Flotilla, un'azione nonviolenta
"Ho tenuto per otto anni, presso l’Università di Palermo, un Laboratorio di Teoria e pratica della nonviolenza (di 3 CFU), tenendo anche specifici corsi per le Forze dell’Ordine, e ho svolto e continuo a svolgere, sia in questo ambito sia nel mio specifico settore scientifico-disciplinare (Lingua e letteratura greca), attività didattica e di ricerca legata alle tematiche della gestione nonviolenta dei conflitti, odierna e nella storia.
Sono anche iscritto al Movimento Nonviolento (associazione fondata nel 1962 da Aldo Capitini) e sono co-fondatore del suo Centro territoriale di Palermo. Ho manifestato per decenni a favore dell’autodeterminazione della Palestina oppressa dal terrorismo di Stato israeliano e ho sempre immediatamente condannato tutti gli atti terroristici provenienti dal fronte opposto e particolarmente quello che si è espresso il 7 ottobre 2023.
L’attuale iniziativa internazionale della Flotilla, finalizzata a superare, con mezzi esclusivamente nonviolenti, il blocco israeliano imposto sulla Striscia di Gaza e a instaurare un corridoio umanitario per garantire l’arrivo di aiuti alimentari e sanitari alla popolazione palestinese, ha avuto manifestazioni di sostegno da parte sia dall’opinione pubblica sia da enti istituzionali (comprese diverse università, tra cui quella di Palermo).
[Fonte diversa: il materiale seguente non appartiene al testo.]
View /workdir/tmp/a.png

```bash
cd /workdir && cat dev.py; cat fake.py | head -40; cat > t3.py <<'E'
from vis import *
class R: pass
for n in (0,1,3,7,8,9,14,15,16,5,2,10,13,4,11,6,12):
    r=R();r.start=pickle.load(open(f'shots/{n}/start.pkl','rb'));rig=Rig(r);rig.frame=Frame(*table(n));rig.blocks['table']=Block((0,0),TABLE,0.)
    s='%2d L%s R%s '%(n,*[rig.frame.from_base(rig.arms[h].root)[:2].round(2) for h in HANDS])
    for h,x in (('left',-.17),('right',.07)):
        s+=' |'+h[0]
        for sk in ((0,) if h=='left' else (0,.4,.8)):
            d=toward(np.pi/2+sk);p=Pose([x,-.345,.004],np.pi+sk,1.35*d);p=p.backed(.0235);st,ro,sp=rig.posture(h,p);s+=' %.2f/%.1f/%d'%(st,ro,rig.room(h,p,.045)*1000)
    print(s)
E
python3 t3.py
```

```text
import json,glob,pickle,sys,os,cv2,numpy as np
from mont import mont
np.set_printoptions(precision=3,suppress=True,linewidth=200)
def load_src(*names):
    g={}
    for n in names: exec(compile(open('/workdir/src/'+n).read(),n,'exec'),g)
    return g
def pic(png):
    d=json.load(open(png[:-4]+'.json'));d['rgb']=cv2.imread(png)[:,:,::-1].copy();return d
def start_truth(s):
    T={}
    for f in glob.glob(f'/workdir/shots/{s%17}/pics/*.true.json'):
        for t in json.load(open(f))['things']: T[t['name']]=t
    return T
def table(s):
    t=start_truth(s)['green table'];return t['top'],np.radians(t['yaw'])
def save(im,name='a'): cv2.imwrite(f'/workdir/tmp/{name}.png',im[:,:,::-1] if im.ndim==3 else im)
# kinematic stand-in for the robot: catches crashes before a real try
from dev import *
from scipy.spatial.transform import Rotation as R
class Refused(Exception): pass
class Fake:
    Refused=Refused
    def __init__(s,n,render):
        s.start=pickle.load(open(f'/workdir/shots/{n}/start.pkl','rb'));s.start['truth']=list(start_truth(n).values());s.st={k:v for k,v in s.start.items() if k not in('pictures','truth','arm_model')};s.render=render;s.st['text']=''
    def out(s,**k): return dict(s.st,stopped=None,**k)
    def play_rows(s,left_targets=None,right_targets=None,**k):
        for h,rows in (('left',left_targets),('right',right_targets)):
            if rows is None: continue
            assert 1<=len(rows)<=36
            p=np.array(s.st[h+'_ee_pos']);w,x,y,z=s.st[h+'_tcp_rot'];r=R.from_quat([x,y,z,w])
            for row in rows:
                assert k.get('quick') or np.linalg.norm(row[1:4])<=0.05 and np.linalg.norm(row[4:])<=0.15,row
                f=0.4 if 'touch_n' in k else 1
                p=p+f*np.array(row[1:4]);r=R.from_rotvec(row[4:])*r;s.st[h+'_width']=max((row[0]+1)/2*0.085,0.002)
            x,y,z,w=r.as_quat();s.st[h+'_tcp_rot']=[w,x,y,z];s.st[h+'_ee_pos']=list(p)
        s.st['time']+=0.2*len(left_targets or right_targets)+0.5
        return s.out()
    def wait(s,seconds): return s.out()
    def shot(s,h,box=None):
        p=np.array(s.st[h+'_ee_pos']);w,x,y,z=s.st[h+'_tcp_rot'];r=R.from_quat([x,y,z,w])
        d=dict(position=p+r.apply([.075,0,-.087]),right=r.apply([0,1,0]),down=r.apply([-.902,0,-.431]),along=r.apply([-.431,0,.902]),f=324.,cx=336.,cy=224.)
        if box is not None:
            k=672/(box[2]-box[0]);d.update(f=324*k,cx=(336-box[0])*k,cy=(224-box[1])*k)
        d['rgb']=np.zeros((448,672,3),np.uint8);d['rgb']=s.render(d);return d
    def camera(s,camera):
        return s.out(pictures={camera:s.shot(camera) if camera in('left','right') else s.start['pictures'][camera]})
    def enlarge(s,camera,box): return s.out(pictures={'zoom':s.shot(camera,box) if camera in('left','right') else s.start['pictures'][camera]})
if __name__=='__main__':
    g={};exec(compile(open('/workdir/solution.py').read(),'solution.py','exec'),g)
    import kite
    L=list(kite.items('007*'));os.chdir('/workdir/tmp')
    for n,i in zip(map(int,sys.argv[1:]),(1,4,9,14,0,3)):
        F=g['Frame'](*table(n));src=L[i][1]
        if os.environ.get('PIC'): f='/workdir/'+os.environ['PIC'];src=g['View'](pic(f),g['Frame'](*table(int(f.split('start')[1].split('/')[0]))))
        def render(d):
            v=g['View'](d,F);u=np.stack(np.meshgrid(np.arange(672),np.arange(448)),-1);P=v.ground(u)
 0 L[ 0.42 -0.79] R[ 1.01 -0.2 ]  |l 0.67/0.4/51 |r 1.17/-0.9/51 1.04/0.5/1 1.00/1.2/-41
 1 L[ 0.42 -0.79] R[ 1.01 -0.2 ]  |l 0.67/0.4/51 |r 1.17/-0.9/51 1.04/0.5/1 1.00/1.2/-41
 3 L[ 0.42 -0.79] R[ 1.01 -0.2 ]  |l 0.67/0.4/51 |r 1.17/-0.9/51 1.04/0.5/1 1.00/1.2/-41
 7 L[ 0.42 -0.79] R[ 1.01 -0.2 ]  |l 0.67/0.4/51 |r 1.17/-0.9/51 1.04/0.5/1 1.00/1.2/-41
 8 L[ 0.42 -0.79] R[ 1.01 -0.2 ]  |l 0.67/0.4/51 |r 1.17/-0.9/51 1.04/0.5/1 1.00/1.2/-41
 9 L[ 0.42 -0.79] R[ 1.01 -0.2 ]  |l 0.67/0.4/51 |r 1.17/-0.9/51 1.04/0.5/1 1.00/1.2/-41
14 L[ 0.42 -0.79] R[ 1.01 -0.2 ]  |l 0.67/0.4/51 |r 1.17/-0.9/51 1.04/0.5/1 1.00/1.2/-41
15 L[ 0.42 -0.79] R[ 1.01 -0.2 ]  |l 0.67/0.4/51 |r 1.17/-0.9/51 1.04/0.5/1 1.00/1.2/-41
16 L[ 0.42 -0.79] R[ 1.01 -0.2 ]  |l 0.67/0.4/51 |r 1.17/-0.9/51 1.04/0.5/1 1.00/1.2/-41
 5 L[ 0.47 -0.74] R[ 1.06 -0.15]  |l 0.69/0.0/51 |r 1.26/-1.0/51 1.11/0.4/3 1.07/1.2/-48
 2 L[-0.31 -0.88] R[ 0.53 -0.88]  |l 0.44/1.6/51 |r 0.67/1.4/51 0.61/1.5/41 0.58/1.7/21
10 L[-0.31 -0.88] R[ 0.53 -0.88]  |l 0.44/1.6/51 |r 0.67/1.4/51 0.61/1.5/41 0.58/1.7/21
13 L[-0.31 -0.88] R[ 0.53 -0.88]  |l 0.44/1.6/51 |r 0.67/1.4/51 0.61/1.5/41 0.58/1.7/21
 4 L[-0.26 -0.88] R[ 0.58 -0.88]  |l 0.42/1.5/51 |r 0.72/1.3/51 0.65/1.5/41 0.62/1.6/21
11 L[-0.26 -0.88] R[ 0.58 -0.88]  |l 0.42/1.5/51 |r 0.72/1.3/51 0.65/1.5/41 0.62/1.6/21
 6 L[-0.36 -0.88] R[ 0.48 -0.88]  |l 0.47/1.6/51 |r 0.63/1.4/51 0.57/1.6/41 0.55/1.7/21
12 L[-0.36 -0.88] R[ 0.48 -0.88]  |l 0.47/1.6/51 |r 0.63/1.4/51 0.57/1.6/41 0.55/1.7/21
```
Chiariamo cosa significa “con mezzi esclusivamente nonviolenti”. L’espressione, per coloro che la adoperino in senso stretto e con consapevolezza del rischio che essa comporta per sé stessi, non si riferisce all’uso di armi limitato alla difesa; questo sarebbe un atto certamente lecito ma non nonviolento, che la nonviolenza di norma rifiuta perché la nozione stessa di “difesa” si rivela troppo spesso ambigua: lo mostra con chiarezza il fatto che essa viene tirata in ballo da tutte le parti in conflitto, ognuna delle quali ovviamente l’attribuisce a sé.
Per il paradosso a cui essa conduce, basti ricordare che perfino coloro che riconoscono (quando a ciò sono proprio costretti per la platealità della loro azione di attacco) di avere usato le armi per primi ricorrono solitamente alla categoria di “difesa”, che provvedono però a declinare nella forma mistificata di “difesa preventiva”.
Piuttosto, “con mezzi esclusivamente nonviolenti” significa “con mezzi fiduciosi nella forza simbolica e al contempo pragmatica dell’azione unilateralmente disarmata e nel sostegno dell’opinione pubblica, e attuati a esclusivo rischio proprio”. Sono mezzi utilizzabili soltanto da persone coraggiose e che per rispetto della vita altrui (di qualsiasi vita altrui) preferiscono mettere a repentaglio la propria.
Sono mezzi che hanno già dato più volte, nella storia, prova della loro efficacia e che le propagande nazionali non possono mistificare perché la parte che rinuncia anche alle armi di difesa non potrà essere accusata di avere intenzioni ostili e la violenza contro di essa sarà visibilmente un’aggressione non presentabile come “difesa preventiva”.
Ecco perché la Flotilla si dichiara ed è nonviolenta: perché, in un’ottica totalmente differente da quella bellica e bellicista dominante che vede solo “amici” o “nemici”, essa ha rifiutato unilateralmente – e dichiaratamente – alla possibilità di ricorrere alle armi in ogni caso e, in tal modo, non dà al Governo israeliano né motivo di temere nulla né di inventare propagandistiche idee di “difesa preventiva”.
Con un’azione di diplomazia popolare, cioè dal basso, essa si è prefissa il compito, che toccherebbe ai Governi – ma i Governi (pur riconoscendo l’indicibile tragicità di quanto sta accadendo a Gaza) non svolgono – di proteggere la popolazione civile palestinese.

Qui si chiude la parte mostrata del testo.